Ini Dia Pelajar Pelopor Keselamatan Lalu Lintas

    JAKARTA (Bisnis Jakarta)-
    Lima pelajar dari berbagai daerah masing-masing terpilih sebagai Pelopor Keselamatan Lalu Lintas dan Angkutan Jalan Tingkat Nasional Tahun 2018. Keberhasilan mereka yang berhasil menyisihkan ratusan pelajar dari berbagai provinsi itu diumumkan dalam suatu acara  di Jakarta, Rabu (12/10).

    Dirjen Perhubungan Darat Kemenhub Budi Setiyadi berharap, adanya komitmen dari semua pihak terkait, dalam melakukan penanganan keselamatan lalu lintas dan angkutan jalan secara komprehensif dengan target untuk menekan tingkat fatalitas terutama jumlah korban meninggal dunia yang diakibatkan oleh kecelakaan lalu lintas di jalan.

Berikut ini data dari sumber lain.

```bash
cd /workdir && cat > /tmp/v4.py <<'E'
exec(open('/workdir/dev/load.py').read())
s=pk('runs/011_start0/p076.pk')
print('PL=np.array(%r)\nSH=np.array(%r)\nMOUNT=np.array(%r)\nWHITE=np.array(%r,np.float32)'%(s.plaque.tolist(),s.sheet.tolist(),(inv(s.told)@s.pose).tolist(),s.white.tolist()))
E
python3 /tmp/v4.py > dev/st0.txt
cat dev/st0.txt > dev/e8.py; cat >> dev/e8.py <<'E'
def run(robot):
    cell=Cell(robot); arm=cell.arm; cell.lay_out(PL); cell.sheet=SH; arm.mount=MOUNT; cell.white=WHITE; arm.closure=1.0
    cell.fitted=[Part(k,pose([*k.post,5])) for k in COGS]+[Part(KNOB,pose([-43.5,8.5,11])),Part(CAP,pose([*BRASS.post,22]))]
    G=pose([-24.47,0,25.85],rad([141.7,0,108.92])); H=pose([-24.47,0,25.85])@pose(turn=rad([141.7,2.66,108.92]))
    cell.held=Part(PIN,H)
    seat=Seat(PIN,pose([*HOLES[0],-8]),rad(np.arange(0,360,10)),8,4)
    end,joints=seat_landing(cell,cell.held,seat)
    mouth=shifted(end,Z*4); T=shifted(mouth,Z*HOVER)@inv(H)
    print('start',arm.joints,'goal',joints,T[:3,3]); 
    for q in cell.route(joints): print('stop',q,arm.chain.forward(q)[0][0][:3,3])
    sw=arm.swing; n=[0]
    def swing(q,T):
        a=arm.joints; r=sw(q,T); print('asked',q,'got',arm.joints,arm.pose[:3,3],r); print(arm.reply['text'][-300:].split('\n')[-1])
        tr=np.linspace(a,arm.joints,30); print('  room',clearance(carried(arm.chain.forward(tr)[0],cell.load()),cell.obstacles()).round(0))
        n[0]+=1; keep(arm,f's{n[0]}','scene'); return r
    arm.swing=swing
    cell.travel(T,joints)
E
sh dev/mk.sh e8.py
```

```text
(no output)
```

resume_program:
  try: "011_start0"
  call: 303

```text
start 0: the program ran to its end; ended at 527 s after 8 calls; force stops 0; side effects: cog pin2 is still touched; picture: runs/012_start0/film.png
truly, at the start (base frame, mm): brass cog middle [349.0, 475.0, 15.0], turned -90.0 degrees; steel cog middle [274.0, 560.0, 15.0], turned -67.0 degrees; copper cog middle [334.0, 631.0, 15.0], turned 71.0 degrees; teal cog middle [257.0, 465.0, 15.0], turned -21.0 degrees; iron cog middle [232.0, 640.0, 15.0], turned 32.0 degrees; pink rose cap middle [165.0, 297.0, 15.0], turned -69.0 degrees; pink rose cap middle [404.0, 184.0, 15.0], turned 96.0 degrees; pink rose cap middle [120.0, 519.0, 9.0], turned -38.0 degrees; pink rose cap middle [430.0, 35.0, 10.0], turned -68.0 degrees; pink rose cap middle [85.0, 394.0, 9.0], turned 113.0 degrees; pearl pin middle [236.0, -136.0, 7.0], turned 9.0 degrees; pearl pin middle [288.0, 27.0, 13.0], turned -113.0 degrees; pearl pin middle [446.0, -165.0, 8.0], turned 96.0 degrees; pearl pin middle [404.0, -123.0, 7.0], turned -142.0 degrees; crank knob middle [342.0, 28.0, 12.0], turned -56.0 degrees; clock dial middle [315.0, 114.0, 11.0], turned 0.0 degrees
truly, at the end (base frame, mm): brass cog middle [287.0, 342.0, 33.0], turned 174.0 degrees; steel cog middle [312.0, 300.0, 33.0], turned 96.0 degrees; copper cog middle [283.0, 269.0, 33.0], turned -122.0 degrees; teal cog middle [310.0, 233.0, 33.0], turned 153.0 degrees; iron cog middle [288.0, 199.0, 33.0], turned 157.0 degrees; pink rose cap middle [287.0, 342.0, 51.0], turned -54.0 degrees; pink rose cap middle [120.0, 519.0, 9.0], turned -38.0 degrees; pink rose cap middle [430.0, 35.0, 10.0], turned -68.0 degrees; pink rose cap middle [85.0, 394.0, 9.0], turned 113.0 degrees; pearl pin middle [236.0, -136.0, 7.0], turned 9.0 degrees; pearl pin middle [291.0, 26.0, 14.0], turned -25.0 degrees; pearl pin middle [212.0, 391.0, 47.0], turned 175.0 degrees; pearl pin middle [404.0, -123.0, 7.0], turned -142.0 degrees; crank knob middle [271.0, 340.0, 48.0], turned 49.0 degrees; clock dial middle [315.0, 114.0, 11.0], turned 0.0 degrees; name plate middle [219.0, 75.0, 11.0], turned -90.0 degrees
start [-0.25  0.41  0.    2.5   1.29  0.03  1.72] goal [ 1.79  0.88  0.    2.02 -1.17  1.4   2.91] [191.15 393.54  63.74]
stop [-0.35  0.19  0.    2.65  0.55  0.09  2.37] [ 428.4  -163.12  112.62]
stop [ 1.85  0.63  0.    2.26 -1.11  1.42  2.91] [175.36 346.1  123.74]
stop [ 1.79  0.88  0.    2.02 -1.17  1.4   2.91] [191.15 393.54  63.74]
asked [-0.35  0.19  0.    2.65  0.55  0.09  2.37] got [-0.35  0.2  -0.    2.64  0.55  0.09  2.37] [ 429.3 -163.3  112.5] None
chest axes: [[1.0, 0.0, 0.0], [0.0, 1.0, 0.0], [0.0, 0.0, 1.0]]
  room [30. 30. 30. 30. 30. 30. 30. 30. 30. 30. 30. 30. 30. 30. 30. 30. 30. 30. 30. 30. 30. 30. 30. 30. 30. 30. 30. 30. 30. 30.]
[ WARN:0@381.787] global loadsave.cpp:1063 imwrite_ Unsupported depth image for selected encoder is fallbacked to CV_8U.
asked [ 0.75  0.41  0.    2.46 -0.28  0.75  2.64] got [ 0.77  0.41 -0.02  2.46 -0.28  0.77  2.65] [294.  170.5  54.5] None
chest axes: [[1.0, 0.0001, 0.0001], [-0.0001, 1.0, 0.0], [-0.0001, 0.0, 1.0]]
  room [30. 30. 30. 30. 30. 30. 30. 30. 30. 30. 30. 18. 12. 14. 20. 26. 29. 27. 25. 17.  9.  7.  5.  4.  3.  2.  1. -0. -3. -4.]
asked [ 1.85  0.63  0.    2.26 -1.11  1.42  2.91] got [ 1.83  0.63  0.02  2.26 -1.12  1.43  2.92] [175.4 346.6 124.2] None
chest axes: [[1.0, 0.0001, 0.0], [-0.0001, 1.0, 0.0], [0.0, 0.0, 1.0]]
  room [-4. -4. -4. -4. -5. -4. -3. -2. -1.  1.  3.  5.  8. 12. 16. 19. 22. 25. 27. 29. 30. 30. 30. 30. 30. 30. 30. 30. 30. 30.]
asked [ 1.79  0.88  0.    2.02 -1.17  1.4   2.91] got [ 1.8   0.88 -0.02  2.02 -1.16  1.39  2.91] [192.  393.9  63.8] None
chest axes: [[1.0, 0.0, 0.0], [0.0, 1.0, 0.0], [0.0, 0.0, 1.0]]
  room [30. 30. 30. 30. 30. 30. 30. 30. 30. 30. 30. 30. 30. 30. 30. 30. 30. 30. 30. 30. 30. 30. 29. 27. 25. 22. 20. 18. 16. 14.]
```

    Strategi penanganan keselamatan lalu lintas dan angkutan jalan, kata Dirjen, dilakukan melalui lima pilar yang tertuang dalam Rencana Umum Nasional Keselamatan (RUNK) Jalan yaitu manajemen keselamatan jalan, jalan yang berkeselamatan, kendaraan yang berkeselamatan, pengguna jalan yang berkeselamatan, dan penanganan pasca kecelakaan.

    Dirjen mengatakan, pemilihan Pelajar Pelopor Keselamatan Lalu Lintas dan Angkutan Jalan ini sejalan dengan telah terbentuknya Pemuda Pelopor Keselamatan Transportasi Jalan di dunia yang pertama kali dideklarasikan tanggal 23-24 April 2007 di Genewa Swiss.

    Ia berharap, kegiatan ini bermanfaat bagi peningkatan keselamatan transportasi darat khususnya keselamatan lalu lintas dan angkutan jalan, dan diharapkan pada tahun yang akan datang Pemilihan Pelajar Pelopor Keselamatan Lalu Lintas dan Angkutan Jalan ini dapat diikuti lebih banyak pelajar.

    Kepada para pelajar, Dirjen berpesan bahwa penghargaan bukan segala-galanya, tetap lanjutkan semangat untuk menyampaikan pesan keselamatan bagi lingkungan sekolah dan masyarakat. Ia mengatakan, yang sudah mengikuti kompetisi ini adalah agen perubahan terhadap lingkungan keluarga dan lingkungan sekolah untuk sadar terhadap keselamatan berlalu lintas.

    Setelah berakhirnya kegiatan ini, kata dia, hendaknya para peserta dapat melanjutkan aktivitas dalam kehidupan bermasyarakat untuk berperan aktif dalam program-program keselamatan yang diselenggarakan oleh pemerintah daerah dimana peserta berdomisili. "Jadilah teladan bagi masyarakat dalam bertransportasi," katanya. (son)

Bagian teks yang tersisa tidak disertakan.